Graduate School of Agricultural and Life Sciences, The University of Tokyo

Biomineralization Research for Pioneering the Future

Shellfish, corals, and sea urchins are known for having hard tissues formed by living organisms. These hard tissues are mainly composed of calcium carbonate, but they are not simply formed by inorganic chemical reactions. Instead, small amounts of organic substances derived from living organisms act to efficiently deposit high-strength calcium carbonate. This phenomenon is called biomineralization. I am conducting research to identify the nature of the organic substances contained in small amounts within biominerals, and I have revealed the existence of entirely novel proteins and chemical reactions. Pearls, which are gemstones, are also a type of biomineral mainly composed of calcium carbonate. I reported many important novel proteins contained in pearls and other biominerals, and I named those proteins myself. By utilizing the functions of such unique proteins, it is possible to apply this knowledge to technologies for industrially synthesizing various forms of calcium carbonate. Moreover, calcium carbonate is produced when carbon dioxide dissolved in water combines with calcium ions. Since biomineralization enables this reaction to proceed efficiently, it can also be applied to research that fixes atmospheric carbon dioxide as calcium carbonate. By pursuing the principles of biomineralization, I aim to achieve results that can contribute to society.

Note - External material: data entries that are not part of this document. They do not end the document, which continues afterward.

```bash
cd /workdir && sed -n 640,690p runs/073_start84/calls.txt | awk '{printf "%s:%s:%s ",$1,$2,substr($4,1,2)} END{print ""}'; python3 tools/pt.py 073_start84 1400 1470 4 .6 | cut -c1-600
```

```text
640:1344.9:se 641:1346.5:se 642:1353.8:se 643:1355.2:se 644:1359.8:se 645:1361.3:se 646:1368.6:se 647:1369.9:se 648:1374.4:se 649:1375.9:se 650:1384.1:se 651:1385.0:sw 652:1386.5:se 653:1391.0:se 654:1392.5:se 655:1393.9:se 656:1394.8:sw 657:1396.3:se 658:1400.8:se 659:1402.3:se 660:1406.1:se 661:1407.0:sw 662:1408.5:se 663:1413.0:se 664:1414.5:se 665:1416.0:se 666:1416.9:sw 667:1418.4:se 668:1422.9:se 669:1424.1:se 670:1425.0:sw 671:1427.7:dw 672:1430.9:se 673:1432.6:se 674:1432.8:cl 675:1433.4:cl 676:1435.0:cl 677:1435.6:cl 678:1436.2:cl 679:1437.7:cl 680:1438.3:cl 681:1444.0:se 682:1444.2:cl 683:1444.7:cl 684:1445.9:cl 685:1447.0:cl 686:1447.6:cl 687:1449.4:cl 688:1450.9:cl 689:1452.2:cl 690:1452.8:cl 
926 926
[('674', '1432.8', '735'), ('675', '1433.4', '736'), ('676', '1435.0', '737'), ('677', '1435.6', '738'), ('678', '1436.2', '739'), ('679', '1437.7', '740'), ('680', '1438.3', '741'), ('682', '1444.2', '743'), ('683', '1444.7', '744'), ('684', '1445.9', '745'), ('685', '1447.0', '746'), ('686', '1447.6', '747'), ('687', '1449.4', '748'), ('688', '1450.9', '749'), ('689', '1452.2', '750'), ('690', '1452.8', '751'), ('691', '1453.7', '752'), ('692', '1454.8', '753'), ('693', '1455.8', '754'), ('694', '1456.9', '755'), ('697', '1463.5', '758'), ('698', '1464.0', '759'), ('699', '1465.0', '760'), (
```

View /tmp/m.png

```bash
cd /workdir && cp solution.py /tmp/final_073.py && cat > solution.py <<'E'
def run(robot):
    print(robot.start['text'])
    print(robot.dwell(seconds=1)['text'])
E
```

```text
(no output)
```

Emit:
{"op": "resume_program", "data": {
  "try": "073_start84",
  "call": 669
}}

Inorganic Chemistry in the Faculty of Agriculture

I provide the only inorganic chemistry-related lectures in the Faculty of Agriculture. The lectures I am in charge of are “Fundamentals of Analytical Chemistry,” “Analytical Chemistry,” and “Bioinorganic Chemistry.” In addition, I also lecture in omnibus-style food-related courses, where I talk about minerals in food and toxic metals. To study the broad field of life sciences, it is necessary to have a wide range of knowledge and education, rather than being confined to a narrow specialty. In a faculty where many lectures are related to “organic molecules,” I would like as many students as possible to expand their perspective to include the realm of “inorganic elements.” Students in my laboratory pursue research themes such as biomineralization including pearls, food-related minerals, toxic metals, and metallic nanoparticles. We actively conduct joint research with other universities and companies. Although each student has one research theme, research is conducted interactively. I aim to cultivate human resources who can think independently and logically, and as a policy, I place importance on students’ autonomy. After completing their studies, many students find employment in research positions at national institutes, chemical manufacturers, or food manufacturers.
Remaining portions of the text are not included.